Over a decade in the works, a federal trial kicking off Monday will determine what steps Maryland must take to dismantle systemic segregation in higher education.

BALTIMORE (CN) — Over a decade in the works, a federal trial kicking off Monday will determine what steps Maryland must take to dismantle systemic segregation in higher education.

The remediation trial, slated to run for six weeks, comes about four years after U.S. District Judge Catherine Blake found that the state’s traditionally white colleges and universities boasted unconstitutionally duplicative programs.

Earl Richardson, president emeritus of Morgan State University, noted in an interview that the fight for educational equality in Maryland remains underway as the state ignores the recommendations of several blue-ribbon commissions calling for elimination of the dual system of education.

Along with Bowie State University, Coppin State University and the University of Maryland Eastern Shore, Morgan State University is an HBCU, short for historically black institution, represented by the Coalition for Equity and Excellence in Maryland Higher Education.

“The state made many, many commitments to develop [HBCUs] into viable centers of excellence but never did,” said Richardson. “So that’s what we’re striving for, achieving an integrated and complementary system of higher education.”

“So that’s what we’re striving for, achieving an integrated and complementary system of higher education,” Richardson added.

Back in 2006 the coalition went to court with claims that the state had failed to live up to a five-year settlement with the U.S. Department of Education’s Office of Civil Rights.

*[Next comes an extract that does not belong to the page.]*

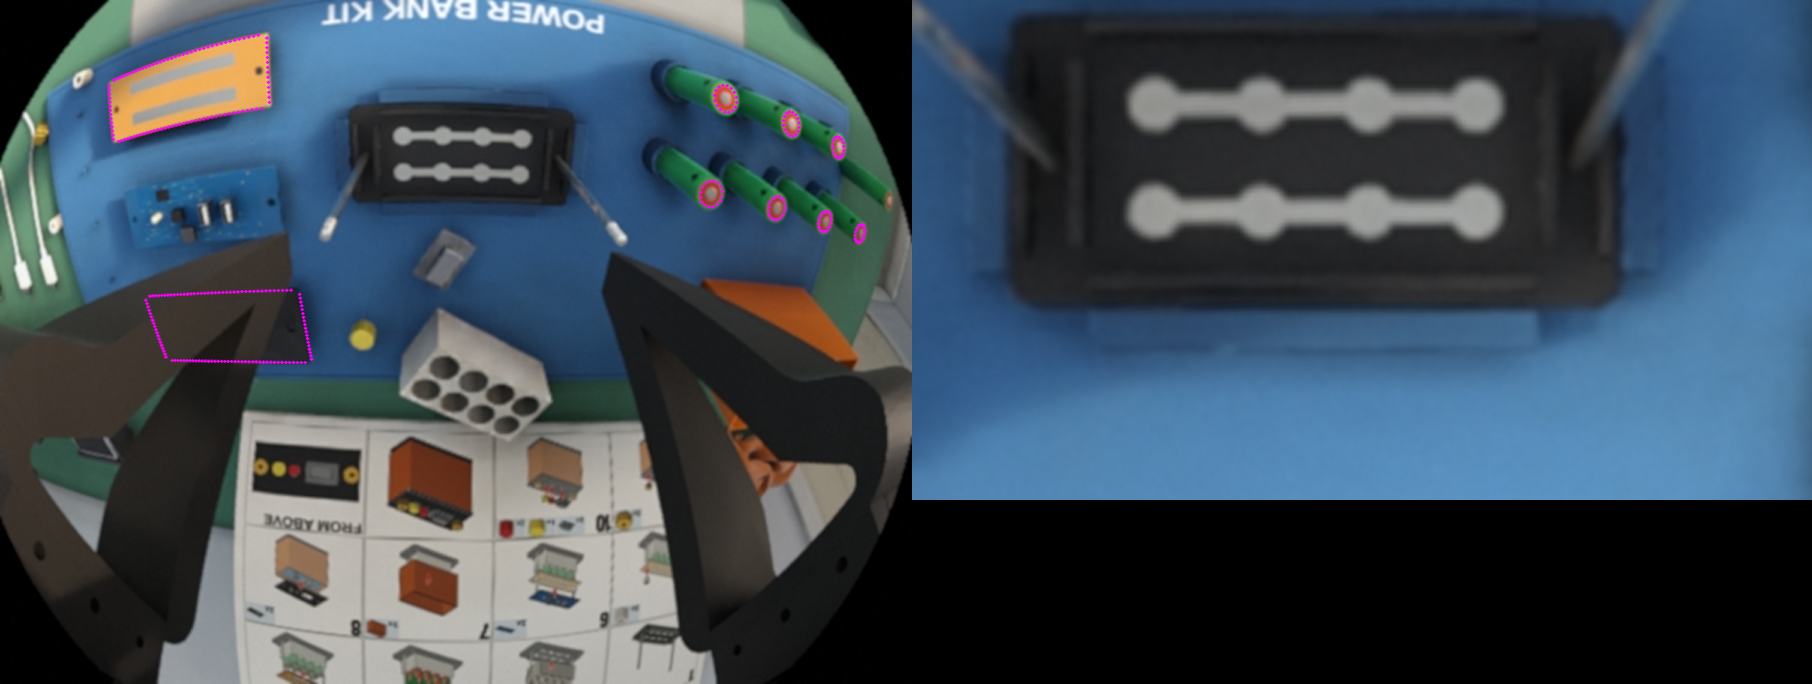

After Blake ruled on the case in 2013, the coalition recommended that the court shift a number of popular academic programs from historically white to historically black colleges. It also proposed a merger of the University of Baltimore and Morgan State, and advocated for approval of new programs not currently on the books at HBCUs.

Maryland countered with a proposal to set up collaborative academic programs as well as a state fund to support them. The Maryland Higher Education Commission has not returned a request for comment.

Kristen Clarke, an attorney for the coalition, said in an email that there are recent signs of the state’s preferential treatment of traditionally white institutions.

Last year, for example, the Maryland Legislature approved a working agreement between the University of Maryland College Park and the University of Maryland in Baltimore for which the state has pledged tens of millions of dollars. The same legislation also increased the base level of funding for Towson State University and University of Maryland Baltimore County.

“This case is about bringing long overdue racial equity to students enrolled at HBCUs, and for the prospective students not yet enrolled in those schools who are seeking access to equal educational opportunity,” said Clarke, president and executive director of the Lawyers’ Committee for Civil Rights Under Law.

Michael Jones, co-lead counsel for the coalition, meanwhile highlighted why the road to desegregation has been so lengthy.

“What the state used that two-year period to do was essentially delay coming up with a good-faith remedial plan along the lines that the judge had prescribed,” Jones, a partner at Kirkland & Ellis, said in a telephone interview.

To address the ongoing segregation, the coalition has proposed creating “programmatic niches” at HBCUs, calling for an overhaul of the process by which the state’s higher education authority develops and approves new programs.

In the 2013 ruling, Blake did rejected two of the coalition’s principle arguments: that HBCUs are underfunded and that they are overly constrained in their institutional missions.

The remediation trial is expected to last from four to six weeks. Any changes ordered could take years to implement, Clarke said.